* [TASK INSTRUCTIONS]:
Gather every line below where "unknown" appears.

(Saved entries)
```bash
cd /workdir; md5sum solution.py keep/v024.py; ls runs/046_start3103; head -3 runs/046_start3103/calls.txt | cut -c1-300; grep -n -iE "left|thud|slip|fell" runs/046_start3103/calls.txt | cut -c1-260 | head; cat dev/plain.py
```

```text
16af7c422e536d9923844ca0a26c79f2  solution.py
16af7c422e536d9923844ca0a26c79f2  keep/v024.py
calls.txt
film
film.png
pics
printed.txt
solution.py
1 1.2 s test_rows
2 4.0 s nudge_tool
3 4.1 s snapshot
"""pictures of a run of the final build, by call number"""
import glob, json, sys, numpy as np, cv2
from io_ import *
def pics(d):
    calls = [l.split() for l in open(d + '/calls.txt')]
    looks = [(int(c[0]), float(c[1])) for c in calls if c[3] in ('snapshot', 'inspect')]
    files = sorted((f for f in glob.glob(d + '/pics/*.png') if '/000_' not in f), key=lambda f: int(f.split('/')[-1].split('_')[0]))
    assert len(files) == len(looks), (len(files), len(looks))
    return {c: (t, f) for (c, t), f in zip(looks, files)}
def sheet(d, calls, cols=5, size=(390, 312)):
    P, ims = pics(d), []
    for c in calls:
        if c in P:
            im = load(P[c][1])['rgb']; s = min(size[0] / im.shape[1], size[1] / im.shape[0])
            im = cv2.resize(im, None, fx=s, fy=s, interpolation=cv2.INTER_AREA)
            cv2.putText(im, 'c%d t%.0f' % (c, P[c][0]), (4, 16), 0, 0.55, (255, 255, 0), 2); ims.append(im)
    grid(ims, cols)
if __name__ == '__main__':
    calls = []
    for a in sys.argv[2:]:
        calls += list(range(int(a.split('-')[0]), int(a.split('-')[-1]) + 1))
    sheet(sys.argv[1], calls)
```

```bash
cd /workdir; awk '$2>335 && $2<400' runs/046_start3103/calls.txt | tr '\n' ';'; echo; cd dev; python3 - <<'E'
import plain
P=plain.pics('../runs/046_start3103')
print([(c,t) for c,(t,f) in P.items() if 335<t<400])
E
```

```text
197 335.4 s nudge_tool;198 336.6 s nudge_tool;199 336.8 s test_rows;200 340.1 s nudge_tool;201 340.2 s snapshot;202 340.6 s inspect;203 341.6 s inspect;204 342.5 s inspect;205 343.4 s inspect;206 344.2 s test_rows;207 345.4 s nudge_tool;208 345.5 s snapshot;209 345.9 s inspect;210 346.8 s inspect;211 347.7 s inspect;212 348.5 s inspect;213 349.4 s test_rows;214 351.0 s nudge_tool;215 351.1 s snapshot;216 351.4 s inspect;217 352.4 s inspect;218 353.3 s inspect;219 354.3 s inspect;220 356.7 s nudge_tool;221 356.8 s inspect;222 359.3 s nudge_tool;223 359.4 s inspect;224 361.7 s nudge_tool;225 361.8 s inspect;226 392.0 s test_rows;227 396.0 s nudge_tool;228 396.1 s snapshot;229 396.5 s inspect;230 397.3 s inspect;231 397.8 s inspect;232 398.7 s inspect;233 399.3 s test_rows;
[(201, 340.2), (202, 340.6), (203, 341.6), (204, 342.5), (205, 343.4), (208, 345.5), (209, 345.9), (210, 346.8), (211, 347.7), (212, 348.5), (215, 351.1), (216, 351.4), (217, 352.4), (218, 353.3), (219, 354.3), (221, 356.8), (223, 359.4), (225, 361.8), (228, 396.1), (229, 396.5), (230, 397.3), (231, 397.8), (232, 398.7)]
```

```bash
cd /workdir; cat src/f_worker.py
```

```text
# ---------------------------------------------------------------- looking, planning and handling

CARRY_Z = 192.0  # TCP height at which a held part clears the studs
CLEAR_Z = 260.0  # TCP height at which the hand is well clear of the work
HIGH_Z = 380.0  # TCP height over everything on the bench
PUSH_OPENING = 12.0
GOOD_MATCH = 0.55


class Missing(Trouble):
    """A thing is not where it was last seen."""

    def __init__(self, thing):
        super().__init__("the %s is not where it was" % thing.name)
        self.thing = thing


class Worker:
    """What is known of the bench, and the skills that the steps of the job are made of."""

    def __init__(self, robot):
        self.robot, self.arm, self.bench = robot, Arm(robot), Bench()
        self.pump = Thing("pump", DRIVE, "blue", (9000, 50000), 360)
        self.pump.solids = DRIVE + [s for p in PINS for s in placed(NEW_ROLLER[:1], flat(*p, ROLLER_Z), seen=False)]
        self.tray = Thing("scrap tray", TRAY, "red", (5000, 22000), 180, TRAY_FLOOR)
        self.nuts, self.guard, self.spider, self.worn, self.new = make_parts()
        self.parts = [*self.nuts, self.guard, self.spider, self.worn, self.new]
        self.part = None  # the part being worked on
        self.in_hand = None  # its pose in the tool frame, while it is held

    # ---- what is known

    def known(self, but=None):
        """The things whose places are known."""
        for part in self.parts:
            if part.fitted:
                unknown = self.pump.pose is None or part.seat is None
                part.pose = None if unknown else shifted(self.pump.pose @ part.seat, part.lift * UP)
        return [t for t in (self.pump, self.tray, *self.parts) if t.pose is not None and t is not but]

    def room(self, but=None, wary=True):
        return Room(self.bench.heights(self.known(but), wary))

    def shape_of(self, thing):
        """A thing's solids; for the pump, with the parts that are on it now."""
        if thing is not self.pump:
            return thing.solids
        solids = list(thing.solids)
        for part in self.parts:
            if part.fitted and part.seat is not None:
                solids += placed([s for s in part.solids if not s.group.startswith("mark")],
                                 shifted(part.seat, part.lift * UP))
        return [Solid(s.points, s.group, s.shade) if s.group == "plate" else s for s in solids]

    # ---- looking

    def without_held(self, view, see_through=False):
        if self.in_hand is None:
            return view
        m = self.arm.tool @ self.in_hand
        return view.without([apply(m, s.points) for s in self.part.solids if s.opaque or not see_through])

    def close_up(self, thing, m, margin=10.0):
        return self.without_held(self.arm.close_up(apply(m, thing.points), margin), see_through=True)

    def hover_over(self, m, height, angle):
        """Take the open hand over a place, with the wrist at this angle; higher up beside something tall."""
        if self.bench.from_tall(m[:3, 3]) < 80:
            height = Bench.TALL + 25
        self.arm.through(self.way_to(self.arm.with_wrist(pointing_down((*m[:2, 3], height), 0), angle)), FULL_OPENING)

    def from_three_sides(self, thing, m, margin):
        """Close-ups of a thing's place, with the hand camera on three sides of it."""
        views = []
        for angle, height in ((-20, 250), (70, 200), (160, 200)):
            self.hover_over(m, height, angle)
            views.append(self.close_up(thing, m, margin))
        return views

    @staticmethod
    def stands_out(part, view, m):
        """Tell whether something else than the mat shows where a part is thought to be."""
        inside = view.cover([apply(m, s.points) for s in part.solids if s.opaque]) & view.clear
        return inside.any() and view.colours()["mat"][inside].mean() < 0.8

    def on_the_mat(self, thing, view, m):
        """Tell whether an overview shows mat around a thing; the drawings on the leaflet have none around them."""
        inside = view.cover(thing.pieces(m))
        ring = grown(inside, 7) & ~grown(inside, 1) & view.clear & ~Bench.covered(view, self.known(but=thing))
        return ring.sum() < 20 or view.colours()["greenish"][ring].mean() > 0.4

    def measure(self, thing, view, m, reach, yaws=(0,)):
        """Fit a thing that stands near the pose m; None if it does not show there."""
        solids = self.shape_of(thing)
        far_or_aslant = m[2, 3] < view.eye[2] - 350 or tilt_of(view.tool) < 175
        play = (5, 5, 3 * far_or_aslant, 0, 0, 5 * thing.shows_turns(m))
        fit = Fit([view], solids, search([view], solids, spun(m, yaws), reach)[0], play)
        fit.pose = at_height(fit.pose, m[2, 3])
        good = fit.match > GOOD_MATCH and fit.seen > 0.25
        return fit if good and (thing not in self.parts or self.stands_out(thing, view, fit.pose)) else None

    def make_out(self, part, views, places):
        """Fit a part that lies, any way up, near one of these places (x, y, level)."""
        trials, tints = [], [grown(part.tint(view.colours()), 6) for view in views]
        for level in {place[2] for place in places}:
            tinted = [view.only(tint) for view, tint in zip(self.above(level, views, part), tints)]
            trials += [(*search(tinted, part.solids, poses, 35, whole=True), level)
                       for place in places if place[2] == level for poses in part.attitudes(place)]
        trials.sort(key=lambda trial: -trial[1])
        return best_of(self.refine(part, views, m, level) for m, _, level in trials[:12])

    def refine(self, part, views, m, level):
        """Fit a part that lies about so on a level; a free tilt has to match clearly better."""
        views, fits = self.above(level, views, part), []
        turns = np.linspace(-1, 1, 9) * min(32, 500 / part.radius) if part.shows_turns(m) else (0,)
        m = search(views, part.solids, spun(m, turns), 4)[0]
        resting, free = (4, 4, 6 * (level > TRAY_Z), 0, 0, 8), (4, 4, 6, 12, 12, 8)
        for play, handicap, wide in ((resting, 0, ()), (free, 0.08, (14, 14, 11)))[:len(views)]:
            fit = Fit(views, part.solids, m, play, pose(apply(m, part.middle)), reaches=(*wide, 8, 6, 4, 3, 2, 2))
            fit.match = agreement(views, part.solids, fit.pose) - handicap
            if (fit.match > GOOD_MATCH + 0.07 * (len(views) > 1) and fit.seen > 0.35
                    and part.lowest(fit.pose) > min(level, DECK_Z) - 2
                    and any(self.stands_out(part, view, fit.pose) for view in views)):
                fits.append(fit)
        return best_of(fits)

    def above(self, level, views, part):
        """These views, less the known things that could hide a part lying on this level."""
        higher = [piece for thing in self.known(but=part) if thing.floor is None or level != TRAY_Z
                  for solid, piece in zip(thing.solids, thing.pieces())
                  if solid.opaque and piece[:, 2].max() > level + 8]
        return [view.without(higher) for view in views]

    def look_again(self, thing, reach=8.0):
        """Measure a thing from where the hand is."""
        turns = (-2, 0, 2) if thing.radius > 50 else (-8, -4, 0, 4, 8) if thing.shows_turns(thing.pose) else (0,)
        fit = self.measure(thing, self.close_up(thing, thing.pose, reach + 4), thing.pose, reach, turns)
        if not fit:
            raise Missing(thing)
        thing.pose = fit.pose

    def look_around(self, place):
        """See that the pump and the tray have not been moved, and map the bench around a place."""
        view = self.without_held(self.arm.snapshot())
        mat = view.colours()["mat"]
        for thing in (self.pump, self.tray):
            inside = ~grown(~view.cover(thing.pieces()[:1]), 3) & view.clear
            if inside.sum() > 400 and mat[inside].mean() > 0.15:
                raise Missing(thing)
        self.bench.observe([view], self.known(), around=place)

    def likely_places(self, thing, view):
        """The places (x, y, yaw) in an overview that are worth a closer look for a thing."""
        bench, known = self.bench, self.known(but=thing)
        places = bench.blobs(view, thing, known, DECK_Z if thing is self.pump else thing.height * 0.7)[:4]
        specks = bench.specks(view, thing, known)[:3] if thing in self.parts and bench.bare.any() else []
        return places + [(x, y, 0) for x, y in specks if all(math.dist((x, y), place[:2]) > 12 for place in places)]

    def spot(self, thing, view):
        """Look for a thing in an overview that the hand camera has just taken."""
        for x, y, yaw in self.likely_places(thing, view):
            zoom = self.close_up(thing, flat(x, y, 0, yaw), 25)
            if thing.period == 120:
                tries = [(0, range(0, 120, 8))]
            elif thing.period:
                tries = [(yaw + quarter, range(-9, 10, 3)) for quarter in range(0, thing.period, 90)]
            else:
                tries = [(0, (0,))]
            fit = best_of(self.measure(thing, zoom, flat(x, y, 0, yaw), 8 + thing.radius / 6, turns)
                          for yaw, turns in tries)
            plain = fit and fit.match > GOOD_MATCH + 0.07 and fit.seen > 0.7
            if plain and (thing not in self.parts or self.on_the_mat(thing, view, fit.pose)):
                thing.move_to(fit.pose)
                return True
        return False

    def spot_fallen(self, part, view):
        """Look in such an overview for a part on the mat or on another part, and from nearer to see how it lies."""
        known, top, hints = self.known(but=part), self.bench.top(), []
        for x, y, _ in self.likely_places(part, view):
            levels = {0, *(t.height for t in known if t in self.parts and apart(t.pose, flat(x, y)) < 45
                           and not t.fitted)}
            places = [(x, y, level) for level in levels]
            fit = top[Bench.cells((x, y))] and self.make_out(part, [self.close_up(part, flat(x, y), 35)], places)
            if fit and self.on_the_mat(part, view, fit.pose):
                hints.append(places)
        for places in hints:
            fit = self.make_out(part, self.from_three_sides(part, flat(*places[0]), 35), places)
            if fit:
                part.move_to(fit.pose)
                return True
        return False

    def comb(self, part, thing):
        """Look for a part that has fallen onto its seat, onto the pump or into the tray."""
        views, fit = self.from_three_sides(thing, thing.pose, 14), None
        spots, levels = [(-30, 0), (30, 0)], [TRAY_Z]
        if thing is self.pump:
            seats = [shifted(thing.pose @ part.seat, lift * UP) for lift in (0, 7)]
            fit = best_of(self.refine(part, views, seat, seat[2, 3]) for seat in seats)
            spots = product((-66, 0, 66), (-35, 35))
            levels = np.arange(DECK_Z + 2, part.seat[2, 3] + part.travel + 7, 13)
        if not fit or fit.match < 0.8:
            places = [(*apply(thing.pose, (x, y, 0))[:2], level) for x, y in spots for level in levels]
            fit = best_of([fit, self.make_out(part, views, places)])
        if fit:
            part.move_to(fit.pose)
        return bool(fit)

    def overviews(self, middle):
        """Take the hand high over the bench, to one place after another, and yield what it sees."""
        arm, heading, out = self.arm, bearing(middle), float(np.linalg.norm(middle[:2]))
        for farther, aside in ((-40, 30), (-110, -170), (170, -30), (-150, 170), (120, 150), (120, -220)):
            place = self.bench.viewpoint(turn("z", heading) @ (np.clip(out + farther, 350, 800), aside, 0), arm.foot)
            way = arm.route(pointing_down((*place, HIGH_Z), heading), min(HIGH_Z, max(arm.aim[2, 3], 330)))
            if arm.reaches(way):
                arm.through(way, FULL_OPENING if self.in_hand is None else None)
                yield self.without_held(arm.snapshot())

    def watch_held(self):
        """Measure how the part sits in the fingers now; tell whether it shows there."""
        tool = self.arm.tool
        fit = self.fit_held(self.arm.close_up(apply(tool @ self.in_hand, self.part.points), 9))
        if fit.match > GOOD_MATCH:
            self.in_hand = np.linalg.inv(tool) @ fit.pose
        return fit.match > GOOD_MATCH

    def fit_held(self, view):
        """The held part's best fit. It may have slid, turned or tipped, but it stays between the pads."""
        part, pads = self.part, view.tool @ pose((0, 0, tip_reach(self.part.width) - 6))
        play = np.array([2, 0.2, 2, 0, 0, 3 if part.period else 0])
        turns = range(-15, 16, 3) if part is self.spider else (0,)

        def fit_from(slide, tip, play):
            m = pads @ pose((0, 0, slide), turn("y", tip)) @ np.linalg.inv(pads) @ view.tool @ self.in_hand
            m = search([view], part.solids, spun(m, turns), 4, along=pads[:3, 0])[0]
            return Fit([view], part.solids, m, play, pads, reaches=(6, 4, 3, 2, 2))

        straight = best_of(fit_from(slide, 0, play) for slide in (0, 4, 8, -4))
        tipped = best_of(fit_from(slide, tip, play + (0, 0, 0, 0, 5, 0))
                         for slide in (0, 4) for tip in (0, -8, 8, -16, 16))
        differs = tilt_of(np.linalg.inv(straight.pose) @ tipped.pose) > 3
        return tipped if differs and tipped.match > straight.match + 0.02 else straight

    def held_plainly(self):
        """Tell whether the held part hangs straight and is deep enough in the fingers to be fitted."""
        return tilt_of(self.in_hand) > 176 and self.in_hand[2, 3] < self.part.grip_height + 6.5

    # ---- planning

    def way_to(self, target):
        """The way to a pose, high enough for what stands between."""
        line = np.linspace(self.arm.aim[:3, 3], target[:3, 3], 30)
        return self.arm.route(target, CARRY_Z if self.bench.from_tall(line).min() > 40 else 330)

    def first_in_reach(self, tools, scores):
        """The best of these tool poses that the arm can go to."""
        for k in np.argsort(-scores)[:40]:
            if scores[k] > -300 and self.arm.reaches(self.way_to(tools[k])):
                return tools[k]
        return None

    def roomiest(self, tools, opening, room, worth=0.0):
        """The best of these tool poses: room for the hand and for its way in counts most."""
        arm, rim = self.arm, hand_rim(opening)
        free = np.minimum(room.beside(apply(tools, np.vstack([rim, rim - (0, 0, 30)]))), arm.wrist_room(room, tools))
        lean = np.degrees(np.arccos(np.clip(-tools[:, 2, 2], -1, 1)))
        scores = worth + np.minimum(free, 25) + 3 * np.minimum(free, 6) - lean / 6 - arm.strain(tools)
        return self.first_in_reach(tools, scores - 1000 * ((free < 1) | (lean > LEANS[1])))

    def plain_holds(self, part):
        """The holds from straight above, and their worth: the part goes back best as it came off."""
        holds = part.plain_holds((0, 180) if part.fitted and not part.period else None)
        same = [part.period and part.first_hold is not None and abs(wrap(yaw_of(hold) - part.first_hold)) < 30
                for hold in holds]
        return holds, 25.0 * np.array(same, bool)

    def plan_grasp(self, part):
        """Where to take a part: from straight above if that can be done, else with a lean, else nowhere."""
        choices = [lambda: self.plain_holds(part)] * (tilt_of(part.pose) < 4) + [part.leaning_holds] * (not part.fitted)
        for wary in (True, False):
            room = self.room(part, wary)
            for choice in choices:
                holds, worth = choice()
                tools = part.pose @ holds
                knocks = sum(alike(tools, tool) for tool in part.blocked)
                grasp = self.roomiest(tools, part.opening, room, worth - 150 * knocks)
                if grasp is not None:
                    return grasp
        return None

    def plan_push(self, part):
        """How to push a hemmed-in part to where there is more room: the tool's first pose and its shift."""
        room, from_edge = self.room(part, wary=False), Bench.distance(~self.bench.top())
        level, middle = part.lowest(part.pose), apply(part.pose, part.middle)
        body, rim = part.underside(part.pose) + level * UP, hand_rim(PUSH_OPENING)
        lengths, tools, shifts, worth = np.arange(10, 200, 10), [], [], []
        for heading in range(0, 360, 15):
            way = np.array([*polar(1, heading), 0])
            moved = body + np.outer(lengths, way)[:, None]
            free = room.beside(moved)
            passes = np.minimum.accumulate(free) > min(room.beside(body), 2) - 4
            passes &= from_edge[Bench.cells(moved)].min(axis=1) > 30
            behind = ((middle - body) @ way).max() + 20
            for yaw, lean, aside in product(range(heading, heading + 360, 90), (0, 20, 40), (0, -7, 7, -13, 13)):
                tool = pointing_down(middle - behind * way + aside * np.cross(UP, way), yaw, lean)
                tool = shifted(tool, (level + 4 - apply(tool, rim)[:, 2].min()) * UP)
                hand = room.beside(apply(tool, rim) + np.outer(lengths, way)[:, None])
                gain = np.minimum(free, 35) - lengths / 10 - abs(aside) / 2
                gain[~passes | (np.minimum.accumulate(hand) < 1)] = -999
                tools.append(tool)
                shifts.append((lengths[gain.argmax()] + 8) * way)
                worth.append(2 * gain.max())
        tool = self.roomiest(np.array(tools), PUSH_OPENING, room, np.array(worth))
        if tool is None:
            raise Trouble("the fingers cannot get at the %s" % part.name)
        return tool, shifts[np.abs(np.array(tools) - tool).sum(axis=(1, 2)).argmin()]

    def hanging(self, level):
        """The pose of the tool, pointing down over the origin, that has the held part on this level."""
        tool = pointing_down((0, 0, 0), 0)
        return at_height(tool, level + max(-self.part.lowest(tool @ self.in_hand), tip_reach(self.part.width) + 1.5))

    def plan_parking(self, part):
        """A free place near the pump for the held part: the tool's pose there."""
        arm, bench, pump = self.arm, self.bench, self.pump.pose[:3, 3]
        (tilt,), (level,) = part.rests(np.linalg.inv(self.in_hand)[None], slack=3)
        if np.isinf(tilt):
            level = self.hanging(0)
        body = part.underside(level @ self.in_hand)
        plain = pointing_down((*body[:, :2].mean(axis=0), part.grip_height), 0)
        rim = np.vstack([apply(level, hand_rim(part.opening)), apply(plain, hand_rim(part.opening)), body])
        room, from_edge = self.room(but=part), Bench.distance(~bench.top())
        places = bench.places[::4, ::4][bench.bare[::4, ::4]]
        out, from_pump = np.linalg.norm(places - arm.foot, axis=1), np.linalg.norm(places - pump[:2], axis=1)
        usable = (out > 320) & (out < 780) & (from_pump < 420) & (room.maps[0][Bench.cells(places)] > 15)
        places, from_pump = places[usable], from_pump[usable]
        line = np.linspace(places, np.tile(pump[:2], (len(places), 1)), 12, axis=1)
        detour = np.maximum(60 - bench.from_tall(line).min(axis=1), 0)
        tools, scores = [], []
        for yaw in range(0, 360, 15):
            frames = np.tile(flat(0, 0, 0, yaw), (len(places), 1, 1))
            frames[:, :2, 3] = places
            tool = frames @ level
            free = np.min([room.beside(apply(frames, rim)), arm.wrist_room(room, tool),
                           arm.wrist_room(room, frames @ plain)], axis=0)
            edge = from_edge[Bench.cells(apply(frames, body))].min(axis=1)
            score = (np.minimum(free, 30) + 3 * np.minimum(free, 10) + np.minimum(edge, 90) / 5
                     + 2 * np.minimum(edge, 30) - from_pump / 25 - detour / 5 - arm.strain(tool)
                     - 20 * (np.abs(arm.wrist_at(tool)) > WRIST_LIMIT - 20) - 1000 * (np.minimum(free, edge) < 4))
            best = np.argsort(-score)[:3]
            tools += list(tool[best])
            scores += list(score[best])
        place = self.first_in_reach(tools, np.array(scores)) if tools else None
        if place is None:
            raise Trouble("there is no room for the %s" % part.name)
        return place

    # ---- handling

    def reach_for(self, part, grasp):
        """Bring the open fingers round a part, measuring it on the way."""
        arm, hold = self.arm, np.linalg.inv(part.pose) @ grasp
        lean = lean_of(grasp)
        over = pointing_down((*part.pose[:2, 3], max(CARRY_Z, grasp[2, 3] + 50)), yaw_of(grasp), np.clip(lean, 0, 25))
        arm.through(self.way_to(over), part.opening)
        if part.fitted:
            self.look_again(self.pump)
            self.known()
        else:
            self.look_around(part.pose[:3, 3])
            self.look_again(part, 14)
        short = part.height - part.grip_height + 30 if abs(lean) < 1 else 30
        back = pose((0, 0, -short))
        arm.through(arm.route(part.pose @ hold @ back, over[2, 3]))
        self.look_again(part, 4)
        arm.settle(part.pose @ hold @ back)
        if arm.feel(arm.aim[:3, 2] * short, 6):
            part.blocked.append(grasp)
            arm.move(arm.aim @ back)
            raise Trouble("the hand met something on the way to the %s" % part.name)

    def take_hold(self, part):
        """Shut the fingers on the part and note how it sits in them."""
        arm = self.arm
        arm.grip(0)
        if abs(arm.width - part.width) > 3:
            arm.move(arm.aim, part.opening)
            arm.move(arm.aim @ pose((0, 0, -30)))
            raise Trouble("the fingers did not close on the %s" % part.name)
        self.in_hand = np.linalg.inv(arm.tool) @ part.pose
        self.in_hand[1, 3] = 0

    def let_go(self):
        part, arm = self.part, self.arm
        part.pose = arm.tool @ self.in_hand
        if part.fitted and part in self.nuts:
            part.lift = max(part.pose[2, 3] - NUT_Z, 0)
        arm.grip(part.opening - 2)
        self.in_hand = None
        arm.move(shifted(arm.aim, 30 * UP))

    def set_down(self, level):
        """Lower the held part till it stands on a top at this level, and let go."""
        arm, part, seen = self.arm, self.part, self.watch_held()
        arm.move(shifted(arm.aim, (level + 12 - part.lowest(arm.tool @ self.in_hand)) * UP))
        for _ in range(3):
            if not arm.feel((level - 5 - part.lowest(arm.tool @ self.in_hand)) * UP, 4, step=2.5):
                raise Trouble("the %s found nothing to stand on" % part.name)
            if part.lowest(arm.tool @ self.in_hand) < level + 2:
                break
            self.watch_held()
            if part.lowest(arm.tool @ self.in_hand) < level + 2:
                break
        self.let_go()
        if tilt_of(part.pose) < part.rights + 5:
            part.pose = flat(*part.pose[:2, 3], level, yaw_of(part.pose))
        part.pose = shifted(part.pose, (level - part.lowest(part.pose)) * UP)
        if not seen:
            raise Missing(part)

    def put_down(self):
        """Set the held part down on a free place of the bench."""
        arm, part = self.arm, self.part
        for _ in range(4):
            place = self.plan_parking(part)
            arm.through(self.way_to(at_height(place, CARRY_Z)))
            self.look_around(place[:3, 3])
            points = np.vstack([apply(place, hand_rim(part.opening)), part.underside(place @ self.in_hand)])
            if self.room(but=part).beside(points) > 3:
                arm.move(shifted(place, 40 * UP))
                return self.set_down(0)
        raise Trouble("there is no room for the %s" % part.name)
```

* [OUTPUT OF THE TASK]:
                unknown = self.pump.pose is None or part.seat is None
                part.pose = None if unknown else shifted(self.pump.pose @ part.seat, part.lift * UP)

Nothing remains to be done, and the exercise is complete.